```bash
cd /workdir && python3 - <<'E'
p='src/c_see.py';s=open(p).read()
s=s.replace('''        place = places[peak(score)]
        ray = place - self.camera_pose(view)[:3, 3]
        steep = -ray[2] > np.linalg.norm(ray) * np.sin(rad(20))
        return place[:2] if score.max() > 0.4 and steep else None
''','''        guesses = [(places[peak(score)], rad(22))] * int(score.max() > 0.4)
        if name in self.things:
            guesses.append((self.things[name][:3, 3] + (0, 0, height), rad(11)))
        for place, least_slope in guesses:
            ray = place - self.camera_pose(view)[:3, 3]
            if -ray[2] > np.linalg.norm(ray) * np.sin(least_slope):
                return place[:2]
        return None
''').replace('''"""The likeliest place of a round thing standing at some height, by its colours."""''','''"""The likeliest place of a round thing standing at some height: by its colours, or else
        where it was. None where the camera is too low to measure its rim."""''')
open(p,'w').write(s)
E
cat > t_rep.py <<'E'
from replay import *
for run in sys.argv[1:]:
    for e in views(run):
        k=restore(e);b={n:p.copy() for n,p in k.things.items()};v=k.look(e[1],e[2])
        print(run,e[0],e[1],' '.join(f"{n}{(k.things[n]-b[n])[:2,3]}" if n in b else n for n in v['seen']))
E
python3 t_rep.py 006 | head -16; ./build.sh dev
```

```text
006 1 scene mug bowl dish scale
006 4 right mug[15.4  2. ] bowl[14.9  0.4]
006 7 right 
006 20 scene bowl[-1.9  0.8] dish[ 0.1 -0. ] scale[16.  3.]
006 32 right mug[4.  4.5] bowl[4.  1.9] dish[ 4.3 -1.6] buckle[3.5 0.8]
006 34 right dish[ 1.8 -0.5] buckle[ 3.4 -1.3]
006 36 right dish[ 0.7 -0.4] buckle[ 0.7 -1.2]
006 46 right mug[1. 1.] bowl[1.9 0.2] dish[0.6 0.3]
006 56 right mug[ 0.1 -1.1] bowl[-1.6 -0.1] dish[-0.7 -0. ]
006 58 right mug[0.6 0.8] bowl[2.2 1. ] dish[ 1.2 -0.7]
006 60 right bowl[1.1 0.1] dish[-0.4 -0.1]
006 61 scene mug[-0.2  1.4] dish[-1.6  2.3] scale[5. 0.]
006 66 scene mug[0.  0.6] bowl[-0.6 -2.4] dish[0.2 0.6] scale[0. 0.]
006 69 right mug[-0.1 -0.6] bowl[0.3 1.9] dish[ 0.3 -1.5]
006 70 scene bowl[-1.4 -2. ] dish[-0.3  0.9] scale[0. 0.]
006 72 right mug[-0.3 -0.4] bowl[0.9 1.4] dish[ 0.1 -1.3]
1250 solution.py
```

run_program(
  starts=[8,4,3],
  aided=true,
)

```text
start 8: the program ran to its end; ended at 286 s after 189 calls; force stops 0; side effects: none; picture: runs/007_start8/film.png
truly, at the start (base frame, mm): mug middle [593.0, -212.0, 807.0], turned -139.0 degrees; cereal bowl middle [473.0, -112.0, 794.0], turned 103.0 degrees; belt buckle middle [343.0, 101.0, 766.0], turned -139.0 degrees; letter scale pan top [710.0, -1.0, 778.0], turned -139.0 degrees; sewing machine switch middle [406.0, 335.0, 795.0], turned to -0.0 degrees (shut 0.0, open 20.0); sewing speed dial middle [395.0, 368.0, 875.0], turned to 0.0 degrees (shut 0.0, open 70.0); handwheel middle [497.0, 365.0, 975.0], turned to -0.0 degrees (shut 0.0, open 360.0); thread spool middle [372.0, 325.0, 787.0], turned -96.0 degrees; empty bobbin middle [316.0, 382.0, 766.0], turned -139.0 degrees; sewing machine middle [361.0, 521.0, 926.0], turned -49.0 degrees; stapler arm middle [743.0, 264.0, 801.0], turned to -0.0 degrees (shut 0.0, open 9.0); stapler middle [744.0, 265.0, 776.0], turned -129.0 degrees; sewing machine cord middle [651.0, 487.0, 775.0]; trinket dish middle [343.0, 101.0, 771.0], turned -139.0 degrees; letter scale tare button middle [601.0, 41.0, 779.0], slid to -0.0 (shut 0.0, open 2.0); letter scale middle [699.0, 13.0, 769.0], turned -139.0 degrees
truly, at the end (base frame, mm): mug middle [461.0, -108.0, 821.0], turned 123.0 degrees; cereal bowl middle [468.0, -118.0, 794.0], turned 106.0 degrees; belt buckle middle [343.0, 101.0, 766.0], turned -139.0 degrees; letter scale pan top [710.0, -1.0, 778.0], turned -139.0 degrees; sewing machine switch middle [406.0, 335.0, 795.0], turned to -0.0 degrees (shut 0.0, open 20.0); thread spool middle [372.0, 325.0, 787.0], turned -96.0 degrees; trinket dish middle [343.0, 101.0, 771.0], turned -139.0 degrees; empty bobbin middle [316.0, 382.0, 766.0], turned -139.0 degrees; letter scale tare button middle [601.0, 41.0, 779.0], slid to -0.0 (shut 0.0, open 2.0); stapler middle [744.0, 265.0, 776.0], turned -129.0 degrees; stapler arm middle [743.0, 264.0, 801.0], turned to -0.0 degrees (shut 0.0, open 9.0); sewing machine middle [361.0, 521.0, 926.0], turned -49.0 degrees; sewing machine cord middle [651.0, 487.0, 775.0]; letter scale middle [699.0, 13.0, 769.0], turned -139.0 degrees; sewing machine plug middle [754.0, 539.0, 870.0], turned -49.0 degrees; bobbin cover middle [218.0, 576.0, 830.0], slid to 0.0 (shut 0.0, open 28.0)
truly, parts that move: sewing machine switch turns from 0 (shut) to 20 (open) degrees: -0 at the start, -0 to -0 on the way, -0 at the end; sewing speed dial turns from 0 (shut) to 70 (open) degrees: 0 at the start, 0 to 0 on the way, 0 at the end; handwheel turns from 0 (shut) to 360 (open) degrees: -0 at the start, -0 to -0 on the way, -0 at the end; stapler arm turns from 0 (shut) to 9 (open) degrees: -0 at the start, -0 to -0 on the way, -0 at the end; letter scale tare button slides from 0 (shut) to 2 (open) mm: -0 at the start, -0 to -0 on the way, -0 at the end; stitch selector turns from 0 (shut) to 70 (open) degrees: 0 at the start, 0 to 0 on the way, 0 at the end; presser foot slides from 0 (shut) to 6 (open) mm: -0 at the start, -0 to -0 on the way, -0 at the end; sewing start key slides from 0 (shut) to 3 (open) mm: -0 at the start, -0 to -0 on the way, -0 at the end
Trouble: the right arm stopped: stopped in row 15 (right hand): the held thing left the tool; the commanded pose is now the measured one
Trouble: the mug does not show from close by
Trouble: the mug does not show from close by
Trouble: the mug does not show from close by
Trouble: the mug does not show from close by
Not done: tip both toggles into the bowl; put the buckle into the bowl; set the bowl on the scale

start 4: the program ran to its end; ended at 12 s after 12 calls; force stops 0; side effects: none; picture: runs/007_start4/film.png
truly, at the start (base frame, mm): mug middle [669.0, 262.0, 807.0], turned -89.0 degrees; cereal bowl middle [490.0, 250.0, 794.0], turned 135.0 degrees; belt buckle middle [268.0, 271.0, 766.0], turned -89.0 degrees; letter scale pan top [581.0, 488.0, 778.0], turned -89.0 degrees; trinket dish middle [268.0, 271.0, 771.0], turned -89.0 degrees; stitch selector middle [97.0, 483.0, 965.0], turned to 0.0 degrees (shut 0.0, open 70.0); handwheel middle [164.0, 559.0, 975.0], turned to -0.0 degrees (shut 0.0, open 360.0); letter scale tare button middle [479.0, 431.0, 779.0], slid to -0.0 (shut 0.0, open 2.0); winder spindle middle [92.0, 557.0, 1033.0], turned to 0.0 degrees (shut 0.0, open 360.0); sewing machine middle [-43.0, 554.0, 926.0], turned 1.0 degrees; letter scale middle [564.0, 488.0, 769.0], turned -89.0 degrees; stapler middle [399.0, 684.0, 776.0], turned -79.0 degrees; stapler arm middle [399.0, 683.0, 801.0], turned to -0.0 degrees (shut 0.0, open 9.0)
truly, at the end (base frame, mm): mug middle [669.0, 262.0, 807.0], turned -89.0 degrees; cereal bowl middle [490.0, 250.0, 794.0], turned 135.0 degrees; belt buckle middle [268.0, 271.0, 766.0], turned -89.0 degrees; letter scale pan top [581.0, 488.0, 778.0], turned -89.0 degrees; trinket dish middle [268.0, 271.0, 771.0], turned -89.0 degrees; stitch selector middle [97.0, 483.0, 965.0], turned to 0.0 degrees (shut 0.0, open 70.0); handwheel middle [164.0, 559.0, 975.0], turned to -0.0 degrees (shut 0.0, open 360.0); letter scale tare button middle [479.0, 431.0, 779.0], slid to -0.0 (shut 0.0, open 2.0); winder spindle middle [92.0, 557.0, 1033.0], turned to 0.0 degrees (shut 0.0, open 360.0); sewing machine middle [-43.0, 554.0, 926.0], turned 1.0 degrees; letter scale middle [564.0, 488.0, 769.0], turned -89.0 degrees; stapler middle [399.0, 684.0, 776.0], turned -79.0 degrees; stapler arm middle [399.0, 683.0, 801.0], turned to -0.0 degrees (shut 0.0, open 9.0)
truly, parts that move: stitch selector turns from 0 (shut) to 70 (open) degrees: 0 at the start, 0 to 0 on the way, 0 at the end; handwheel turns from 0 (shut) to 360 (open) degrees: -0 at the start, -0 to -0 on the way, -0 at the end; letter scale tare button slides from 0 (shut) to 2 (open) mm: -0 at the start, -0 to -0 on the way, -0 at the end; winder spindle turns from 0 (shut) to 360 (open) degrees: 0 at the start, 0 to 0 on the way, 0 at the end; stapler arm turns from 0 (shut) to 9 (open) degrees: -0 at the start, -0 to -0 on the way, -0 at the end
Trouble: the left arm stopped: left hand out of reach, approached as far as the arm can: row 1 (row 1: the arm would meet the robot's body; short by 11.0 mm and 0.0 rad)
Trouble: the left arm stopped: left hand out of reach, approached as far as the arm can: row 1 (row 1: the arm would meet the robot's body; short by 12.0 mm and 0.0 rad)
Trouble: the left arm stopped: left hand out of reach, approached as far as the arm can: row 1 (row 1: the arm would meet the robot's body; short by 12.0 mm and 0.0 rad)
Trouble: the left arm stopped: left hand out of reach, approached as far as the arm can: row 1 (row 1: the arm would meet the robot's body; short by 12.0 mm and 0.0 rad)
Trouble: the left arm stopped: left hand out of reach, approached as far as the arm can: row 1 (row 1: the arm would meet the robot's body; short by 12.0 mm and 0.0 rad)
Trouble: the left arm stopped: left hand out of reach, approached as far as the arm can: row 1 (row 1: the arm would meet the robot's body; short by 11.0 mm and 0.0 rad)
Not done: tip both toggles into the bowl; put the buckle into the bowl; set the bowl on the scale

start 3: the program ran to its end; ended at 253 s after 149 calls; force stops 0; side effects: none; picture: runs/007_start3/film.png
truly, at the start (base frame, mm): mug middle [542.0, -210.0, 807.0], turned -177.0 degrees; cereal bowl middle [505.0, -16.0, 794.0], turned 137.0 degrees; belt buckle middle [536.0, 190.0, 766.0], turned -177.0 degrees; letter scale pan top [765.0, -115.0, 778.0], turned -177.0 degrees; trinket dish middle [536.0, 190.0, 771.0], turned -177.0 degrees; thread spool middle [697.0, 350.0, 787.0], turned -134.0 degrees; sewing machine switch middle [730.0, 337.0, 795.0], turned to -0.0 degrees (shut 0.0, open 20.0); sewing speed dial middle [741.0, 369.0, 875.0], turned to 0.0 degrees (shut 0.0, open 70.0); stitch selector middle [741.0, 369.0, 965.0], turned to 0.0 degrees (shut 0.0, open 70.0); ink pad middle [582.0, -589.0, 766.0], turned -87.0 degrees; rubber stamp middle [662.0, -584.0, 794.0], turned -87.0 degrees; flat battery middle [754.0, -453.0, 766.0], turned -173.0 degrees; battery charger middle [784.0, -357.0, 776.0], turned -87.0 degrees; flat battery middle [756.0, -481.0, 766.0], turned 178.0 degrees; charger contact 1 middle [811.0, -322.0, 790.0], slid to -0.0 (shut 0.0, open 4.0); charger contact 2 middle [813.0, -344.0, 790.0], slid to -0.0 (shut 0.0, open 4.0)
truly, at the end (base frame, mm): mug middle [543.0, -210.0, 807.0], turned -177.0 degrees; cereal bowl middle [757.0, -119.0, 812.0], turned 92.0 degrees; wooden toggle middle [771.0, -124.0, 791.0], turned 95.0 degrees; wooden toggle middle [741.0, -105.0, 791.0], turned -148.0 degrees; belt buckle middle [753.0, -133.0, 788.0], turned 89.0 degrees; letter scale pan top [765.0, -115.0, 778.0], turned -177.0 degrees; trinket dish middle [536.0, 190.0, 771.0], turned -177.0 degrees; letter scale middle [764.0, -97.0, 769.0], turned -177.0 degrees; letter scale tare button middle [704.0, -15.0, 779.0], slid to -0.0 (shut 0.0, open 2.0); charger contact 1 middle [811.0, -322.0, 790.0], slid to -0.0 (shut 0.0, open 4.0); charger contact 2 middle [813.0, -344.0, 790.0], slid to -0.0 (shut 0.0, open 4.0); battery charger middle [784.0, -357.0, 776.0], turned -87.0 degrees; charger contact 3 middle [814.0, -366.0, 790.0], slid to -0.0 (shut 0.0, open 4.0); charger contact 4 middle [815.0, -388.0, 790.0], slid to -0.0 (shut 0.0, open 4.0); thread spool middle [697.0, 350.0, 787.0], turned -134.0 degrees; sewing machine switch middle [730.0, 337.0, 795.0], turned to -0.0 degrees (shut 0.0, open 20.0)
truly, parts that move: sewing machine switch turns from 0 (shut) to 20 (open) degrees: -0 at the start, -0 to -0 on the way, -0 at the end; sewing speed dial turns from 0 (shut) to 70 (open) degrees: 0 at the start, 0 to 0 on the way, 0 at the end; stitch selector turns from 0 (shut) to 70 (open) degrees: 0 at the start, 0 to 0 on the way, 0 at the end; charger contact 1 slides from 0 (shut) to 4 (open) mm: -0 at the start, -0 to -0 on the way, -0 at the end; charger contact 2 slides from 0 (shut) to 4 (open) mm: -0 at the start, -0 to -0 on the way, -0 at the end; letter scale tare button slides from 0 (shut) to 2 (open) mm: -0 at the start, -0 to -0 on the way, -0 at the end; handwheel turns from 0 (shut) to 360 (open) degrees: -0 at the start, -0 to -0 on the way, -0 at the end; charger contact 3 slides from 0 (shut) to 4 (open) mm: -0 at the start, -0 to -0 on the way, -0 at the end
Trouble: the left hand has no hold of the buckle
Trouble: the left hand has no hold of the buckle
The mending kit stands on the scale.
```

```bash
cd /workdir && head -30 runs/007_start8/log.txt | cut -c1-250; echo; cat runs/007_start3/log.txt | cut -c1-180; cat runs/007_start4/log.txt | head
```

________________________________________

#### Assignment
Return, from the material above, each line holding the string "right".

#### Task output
006 4 right mug[15.4  2. ] bowl[14.9  0.4]
006 7 right 
006 32 right mug[4.  4.5] bowl[4.  1.9] dish[ 4.3 -1.6] buckle[3.5 0.8]
006 34 right dish[ 1.8 -0.5] buckle[ 3.4 -1.3]
006 36 right dish[ 0.7 -0.4] buckle[ 0.7 -1.2]
006 46 right mug[1. 1.] bowl[1.9 0.2] dish[0.6 0.3]
006 56 right mug[ 0.1 -1.1] bowl[-1.6 -0.1] dish[-0.7 -0. ]
006 58 right mug[0.6 0.8] bowl[2.2 1. ] dish[ 1.2 -0.7]
006 60 right bowl[1.1 0.1] dish[-0.4 -0.1]
006 69 right mug[-0.1 -0.6] bowl[0.3 1.9] dish[ 0.3 -1.5]
006 72 right mug[-0.3 -0.4] bowl[0.9 1.4] dish[ 0.1 -1.3]
Trouble: the right arm stopped: stopped in row 15 (right hand): the held thing left the tool; the commanded pose is now the measured one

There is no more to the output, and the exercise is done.